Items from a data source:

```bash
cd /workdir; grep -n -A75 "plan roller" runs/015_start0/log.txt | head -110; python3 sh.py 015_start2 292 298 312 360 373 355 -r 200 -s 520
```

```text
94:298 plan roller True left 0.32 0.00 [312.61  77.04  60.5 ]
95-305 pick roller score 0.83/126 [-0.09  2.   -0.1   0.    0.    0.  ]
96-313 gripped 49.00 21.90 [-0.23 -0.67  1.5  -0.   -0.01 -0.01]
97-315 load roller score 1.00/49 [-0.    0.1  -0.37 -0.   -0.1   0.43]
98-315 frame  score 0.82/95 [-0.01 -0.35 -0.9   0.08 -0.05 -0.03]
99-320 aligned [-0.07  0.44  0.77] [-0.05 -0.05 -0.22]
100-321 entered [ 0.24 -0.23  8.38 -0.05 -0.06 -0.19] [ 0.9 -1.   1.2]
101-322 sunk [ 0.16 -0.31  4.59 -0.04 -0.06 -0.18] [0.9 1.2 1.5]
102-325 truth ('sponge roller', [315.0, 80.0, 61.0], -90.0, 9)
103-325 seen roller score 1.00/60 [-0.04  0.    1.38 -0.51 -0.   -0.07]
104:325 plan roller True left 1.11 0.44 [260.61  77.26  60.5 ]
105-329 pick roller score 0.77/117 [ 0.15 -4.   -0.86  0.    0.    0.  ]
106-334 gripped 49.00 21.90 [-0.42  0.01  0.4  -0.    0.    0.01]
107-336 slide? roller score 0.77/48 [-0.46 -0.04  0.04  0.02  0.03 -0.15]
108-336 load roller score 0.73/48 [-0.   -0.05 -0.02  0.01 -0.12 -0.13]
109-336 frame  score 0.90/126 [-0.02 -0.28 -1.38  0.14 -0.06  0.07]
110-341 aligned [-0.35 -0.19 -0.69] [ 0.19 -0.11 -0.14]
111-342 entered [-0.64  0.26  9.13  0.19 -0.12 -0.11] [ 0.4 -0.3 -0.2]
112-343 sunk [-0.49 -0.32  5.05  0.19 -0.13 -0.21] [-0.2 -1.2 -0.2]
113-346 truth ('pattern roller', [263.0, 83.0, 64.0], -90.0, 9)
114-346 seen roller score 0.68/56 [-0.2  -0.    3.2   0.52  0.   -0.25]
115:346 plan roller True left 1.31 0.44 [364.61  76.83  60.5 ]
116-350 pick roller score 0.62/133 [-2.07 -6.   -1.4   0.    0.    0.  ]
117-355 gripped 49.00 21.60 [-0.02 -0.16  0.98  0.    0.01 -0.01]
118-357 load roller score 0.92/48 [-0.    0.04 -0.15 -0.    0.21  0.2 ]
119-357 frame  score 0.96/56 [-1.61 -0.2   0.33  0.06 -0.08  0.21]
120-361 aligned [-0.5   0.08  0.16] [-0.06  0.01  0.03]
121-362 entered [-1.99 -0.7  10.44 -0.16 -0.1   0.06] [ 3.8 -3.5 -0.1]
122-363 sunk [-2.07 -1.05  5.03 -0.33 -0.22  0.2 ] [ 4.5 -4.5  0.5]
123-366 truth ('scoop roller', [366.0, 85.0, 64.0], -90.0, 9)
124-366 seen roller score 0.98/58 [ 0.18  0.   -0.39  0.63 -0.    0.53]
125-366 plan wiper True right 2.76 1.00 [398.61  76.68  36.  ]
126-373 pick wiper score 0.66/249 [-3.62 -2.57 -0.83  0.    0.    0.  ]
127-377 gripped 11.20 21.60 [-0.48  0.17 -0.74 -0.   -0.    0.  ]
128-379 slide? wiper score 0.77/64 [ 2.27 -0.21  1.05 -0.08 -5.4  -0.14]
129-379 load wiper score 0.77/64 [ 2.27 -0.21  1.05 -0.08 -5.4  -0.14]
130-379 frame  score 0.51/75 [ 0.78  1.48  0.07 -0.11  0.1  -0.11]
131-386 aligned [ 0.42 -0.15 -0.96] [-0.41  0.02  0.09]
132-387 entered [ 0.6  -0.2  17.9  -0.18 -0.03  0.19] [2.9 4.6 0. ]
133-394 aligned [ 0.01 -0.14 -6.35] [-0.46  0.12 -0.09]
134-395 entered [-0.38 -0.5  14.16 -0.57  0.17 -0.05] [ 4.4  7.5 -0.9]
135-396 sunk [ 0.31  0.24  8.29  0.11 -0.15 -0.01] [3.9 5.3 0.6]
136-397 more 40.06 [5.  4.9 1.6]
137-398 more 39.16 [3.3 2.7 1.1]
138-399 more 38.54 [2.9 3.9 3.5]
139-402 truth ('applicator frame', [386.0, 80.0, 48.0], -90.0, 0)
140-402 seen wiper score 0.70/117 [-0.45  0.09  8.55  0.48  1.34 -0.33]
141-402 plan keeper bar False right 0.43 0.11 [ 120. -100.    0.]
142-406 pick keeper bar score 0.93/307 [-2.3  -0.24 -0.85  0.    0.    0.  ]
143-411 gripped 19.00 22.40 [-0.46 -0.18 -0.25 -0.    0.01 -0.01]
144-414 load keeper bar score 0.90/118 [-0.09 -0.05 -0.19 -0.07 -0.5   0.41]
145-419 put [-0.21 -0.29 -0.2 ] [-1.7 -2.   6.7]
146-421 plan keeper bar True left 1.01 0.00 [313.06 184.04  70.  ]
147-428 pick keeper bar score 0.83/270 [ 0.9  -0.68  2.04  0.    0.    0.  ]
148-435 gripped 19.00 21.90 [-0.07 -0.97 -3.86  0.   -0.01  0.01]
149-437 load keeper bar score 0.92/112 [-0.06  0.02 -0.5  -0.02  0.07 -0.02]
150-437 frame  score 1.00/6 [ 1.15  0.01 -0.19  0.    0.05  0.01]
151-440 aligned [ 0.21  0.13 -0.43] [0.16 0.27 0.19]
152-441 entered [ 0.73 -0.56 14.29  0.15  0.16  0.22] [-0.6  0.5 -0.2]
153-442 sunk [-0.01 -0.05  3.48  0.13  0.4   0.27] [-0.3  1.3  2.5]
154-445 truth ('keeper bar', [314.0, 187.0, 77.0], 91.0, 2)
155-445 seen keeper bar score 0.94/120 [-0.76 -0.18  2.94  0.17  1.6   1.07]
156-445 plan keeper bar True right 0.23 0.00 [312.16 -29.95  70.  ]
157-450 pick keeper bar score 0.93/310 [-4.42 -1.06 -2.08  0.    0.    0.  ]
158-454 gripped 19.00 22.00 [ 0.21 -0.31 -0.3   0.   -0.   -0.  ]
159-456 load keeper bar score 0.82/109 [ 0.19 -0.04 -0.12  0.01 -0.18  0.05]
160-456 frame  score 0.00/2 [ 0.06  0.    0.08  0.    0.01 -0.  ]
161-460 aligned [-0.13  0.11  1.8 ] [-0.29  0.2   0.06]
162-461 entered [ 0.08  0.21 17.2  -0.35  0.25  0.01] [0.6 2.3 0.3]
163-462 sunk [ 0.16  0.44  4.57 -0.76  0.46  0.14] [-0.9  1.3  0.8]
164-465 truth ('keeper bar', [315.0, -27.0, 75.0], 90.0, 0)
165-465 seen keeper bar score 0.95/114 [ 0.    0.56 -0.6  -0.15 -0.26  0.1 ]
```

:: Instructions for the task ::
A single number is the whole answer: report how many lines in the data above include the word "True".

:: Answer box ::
6